Wikipedia claims that White Mountain Peak is an extinct volcano. That is not correct. Volcano means a mountain directly piled up by the accumulation of material exiting a volcanic vent. It does not mean volcanic deposits that happened 145 to 200 million years ago on a long-vanished landscape, that well over 100 million years later are uplifted and eroded to leave behind a peak. The rocks that make up White Mountain Peak are from the Jurassic and are that old.
More recent volcanic activity in the region, extending from Death Valley to Mono Lake (including the Long Valley Caldera), dates back from a few hundred to a few million years ago. It’s been happening under very different tectonic conditions than the ancient vulcanism that left the volcanic rocks now seen high up in parts of the Sierra Nevada and the White Mountains of California/Nevada.
Nora Lenderbee
We were just there a few weeks ago, hiking from Sabrina up to Midnight Lake. The aspens and willows looked like they were afire.
J R in WV
Nice work, Bill, as usual, Thanks for sharing fall color out west with us easterners. More gold than here in the Appalachian Mtns. Which is very late getting into fall colors if you ask me. We didn’t get as much rain as usual which appears to make a diff in the color schemes.
Mike G
I’ve been up there this time of year, it’s beautiful with the fall colors.
Stop at Indian Wells Brewery on 395, there’s nothing like fresh beer right off the bottling line.
?BillinGlendaleCA
@Wag: Thanks, I liked that one too for the same reason.
@Betty: Glad you like them, it was the first of 3 drives up there.
@lashonharangue: This was the first year I made it up there, I was going to go last year, but there was too much smoke. I’d like to take the hike up to the Big Pine Lakes next year.
?BillinGlendaleCA
@cope: Thanks much. I’m on Windows and receive notifications of updates from the Creative Cloud app in my action center.

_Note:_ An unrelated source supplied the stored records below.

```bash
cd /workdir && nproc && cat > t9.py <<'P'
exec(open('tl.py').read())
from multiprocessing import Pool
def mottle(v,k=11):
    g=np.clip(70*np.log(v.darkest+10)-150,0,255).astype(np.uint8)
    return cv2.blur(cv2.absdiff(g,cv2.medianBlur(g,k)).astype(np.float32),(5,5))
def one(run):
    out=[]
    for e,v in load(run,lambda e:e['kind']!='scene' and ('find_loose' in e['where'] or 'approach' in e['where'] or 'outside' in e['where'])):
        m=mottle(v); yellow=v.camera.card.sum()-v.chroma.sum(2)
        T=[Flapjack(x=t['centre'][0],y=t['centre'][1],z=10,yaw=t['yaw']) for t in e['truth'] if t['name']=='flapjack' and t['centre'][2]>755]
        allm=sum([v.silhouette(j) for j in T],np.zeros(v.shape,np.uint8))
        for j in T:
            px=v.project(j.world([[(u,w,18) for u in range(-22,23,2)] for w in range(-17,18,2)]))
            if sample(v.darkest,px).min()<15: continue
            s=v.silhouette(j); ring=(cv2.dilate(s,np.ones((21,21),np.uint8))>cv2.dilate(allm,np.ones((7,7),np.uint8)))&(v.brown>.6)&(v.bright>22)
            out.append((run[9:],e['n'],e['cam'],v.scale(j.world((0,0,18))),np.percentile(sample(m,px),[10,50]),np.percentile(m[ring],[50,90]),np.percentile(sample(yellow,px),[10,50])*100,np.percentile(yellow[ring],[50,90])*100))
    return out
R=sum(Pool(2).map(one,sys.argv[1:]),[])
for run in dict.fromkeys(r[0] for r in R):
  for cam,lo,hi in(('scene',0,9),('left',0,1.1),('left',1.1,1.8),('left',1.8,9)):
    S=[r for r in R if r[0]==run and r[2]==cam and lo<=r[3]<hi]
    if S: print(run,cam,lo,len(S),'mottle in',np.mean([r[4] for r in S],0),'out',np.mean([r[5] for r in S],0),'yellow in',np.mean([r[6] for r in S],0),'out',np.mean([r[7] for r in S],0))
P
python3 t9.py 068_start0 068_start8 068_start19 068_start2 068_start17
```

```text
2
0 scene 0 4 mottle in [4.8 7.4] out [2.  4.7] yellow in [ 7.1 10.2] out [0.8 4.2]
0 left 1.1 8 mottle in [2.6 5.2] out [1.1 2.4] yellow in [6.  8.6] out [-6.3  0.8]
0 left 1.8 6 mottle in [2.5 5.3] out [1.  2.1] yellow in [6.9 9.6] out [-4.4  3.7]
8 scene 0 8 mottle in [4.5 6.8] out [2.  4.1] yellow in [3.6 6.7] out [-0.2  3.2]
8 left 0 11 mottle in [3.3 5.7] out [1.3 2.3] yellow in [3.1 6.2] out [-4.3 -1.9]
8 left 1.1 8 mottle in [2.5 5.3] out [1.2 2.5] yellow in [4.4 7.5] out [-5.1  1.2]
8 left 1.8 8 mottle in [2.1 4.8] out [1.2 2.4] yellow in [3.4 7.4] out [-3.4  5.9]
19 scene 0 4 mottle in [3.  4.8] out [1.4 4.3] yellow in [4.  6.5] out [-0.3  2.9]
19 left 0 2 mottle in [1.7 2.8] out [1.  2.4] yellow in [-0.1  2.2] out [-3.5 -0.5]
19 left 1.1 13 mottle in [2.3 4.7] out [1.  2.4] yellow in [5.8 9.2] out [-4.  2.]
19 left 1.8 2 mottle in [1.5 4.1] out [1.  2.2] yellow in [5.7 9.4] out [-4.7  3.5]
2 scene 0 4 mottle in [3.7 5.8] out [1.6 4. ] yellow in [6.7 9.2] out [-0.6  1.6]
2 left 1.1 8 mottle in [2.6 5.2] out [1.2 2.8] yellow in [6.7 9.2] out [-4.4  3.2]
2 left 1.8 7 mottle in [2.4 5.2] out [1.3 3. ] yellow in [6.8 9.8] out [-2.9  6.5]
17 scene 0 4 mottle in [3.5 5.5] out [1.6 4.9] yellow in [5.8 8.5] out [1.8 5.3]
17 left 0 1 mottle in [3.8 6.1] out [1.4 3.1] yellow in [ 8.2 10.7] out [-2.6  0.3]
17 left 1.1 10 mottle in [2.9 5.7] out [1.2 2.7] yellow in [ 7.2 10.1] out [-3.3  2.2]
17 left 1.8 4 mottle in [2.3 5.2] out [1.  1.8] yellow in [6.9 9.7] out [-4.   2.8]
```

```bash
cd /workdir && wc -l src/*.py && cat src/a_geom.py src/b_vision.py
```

@mvr: Wait until you see Convict Lake.
@Aaron: Um, yes.
?BillinGlendaleCA
@stinger: I hiked up above one of the other lakes about 50 years ago on a scout trip and the water is very drinkable.
@JanieM: Yeah, it lets you know and you manually initiate any updates. When the big releases first come out, they are pretty buggy too.
@UncleEbeneezer: Thanks. The color is pretty much confined to the valleys in the eastern Sierra and we don’t have the maples that you’d see in the East. I’ve seen pics from further north, one near Mt. Shasta that does have the rolling hills in gold.
?BillinGlendaleCA
@Interstadial: Thanks, I’d call it Southern California cause it’s not Northern California at least the area around Bishop.
The range of recent volcanic activity ranges much further south along Walker Lane down to the Salton Sea(Coso and Fossil Falls, Amboy, etc).
@Nora Lenderbee: That’s some serious backpacking, I’ve seen photos of Moonlight Falls up that way.
@J R in WV: Thanks, this past year has been very dry and there was little snow pack so the color might be more impressive with a wetter rainy season.
@Mike G: It was my first visit up there for the fall color and I was impressed, I’ll do it again. I’ll have to leave the recommendation for adult beverages for others since I no long consume them.